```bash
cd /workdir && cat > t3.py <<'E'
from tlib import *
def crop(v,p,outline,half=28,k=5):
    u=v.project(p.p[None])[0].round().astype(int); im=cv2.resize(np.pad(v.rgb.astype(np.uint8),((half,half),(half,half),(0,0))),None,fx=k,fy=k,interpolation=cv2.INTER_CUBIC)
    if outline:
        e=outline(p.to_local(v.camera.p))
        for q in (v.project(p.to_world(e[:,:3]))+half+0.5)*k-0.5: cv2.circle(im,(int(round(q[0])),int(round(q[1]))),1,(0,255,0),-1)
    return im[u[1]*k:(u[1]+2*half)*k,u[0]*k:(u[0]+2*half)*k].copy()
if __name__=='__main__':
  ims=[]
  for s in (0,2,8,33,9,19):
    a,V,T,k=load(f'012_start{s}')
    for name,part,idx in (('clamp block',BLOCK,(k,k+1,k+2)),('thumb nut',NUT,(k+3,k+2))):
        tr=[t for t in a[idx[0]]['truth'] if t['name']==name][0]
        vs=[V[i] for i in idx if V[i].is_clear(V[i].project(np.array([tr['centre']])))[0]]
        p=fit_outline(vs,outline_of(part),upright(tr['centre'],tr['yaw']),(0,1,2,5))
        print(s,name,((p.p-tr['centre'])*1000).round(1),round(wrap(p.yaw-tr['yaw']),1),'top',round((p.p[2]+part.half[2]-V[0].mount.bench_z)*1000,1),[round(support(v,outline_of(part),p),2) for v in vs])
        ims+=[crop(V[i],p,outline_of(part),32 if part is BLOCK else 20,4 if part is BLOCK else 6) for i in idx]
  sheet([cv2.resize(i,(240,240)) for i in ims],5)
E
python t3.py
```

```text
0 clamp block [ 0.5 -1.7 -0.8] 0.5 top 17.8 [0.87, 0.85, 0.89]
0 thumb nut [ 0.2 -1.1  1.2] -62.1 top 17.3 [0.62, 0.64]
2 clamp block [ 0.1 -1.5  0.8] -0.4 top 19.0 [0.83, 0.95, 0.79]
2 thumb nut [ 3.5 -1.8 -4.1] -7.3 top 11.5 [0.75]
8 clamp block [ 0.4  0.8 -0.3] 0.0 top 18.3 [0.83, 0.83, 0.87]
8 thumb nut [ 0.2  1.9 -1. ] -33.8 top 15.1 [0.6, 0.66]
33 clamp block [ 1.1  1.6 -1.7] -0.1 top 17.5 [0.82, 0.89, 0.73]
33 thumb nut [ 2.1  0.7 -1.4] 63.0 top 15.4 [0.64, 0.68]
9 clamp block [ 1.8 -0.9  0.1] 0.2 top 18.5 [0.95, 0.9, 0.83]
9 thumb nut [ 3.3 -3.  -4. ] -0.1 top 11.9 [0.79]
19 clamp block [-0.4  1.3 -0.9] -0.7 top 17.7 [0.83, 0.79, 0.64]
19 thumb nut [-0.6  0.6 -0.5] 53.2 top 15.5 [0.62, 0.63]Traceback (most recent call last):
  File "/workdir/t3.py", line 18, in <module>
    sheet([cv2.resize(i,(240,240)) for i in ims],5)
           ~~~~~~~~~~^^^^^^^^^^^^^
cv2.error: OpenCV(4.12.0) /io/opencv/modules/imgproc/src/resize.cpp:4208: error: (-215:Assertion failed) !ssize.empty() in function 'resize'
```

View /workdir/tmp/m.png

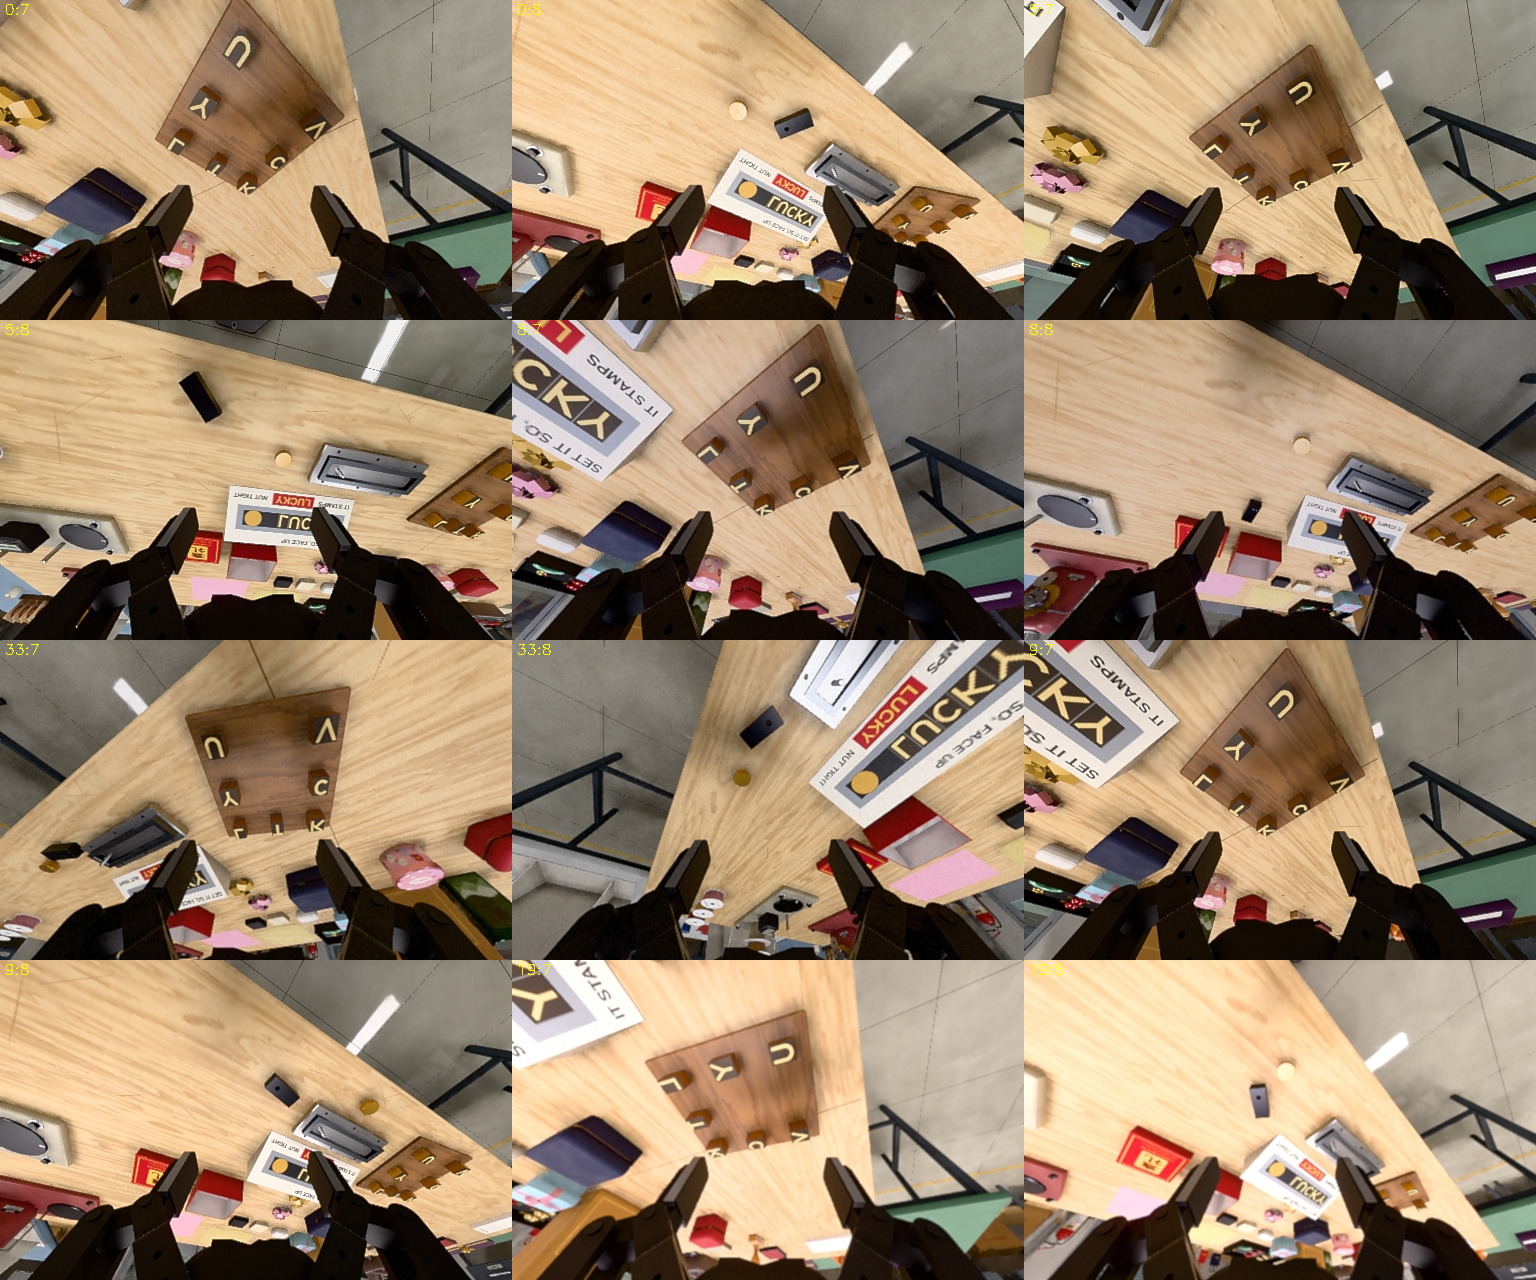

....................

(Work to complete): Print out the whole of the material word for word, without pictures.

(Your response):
```bash
cd /workdir && cat > t3.py <<'E'
from tlib import *
def crop(v,p,outline,half=28,k=5):
    u=v.project(p.p[None])[0].round().astype(int); im=cv2.resize(np.pad(v.rgb.astype(np.uint8),((half,half),(half,half),(0,0))),None,fx=k,fy=k,interpolation=cv2.INTER_CUBIC)
    if outline:
        e=outline(p.to_local(v.camera.p))
        for q in (v.project(p.to_world(e[:,:3]))+half+0.5)*k-0.5: cv2.circle(im,(int(round(q[0])),int(round(q[1]))),1,(0,255,0),-1)
    return im[u[1]*k:(u[1]+2*half)*k,u[0]*k:(u[0]+2*half)*k].copy()
if __name__=='__main__':
  ims=[]
  for s in (0,2,8,33,9,19):
    a,V,T,k=load(f'012_start{s}')
    for name,part,idx in (('clamp block',BLOCK,(k,k+1,k+2)),('thumb nut',NUT,(k+3,k+2))):
        tr=[t for t in a[idx[0]]['truth'] if t['name']==name][0]
        vs=[V[i] for i in idx if V[i].is_clear(V[i].project(np.array([tr['centre']])))[0]]
        p=fit_outline(vs,outline_of(part),upright(tr['centre'],tr['yaw']),(0,1,2,5))
        print(s,name,((p.p-tr['centre'])*1000).round(1),round(wrap(p.yaw-tr['yaw']),1),'top',round((p.p[2]+part.half[2]-V[0].mount.bench_z)*1000,1),[round(support(v,outline_of(part),p),2) for v in vs])
        ims+=[crop(V[i],p,outline_of(part),32 if part is BLOCK else 20,4 if part is BLOCK else 6) for i in idx]
  sheet([cv2.resize(i,(240,240)) for i in ims],5)
E
python t3.py
```

```text
0 clamp block [ 0.5 -1.7 -0.8] 0.5 top 17.8 [0.87, 0.85, 0.89]
0 thumb nut [ 0.2 -1.1  1.2] -62.1 top 17.3 [0.62, 0.64]
2 clamp block [ 0.1 -1.5  0.8] -0.4 top 19.0 [0.83, 0.95, 0.79]
2 thumb nut [ 3.5 -1.8 -4.1] -7.3 top 11.5 [0.75]
8 clamp block [ 0.4  0.8 -0.3] 0.0 top 18.3 [0.83, 0.83, 0.87]
8 thumb nut [ 0.2  1.9 -1. ] -33.8 top 15.1 [0.6, 0.66]
33 clamp block [ 1.1  1.6 -1.7] -0.1 top 17.5 [0.82, 0.89, 0.73]
33 thumb nut [ 2.1  0.7 -1.4] 63.0 top 15.4 [0.64, 0.68]
9 clamp block [ 1.8 -0.9  0.1] 0.2 top 18.5 [0.95, 0.9, 0.83]
9 thumb nut [ 3.3 -3.  -4. ] -0.1 top 11.9 [0.79]
19 clamp block [-0.4  1.3 -0.9] -0.7 top 17.7 [0.83, 0.79, 0.64]
19 thumb nut [-0.6  0.6 -0.5] 53.2 top 15.5 [0.62, 0.63]Traceback (most recent call last):
  File "/workdir/t3.py", line 18, in <module>
    sheet([cv2.resize(i,(240,240)) for i in ims],5)
           ~~~~~~~~~~^^^^^^^^^^^^^
cv2.error: OpenCV(4.12.0) /io/opencv/modules/imgproc/src/resize.cpp:4208: error: (-215:Assertion failed) !ssize.empty() in function 'resize'
```

View /workdir/tmp/m.png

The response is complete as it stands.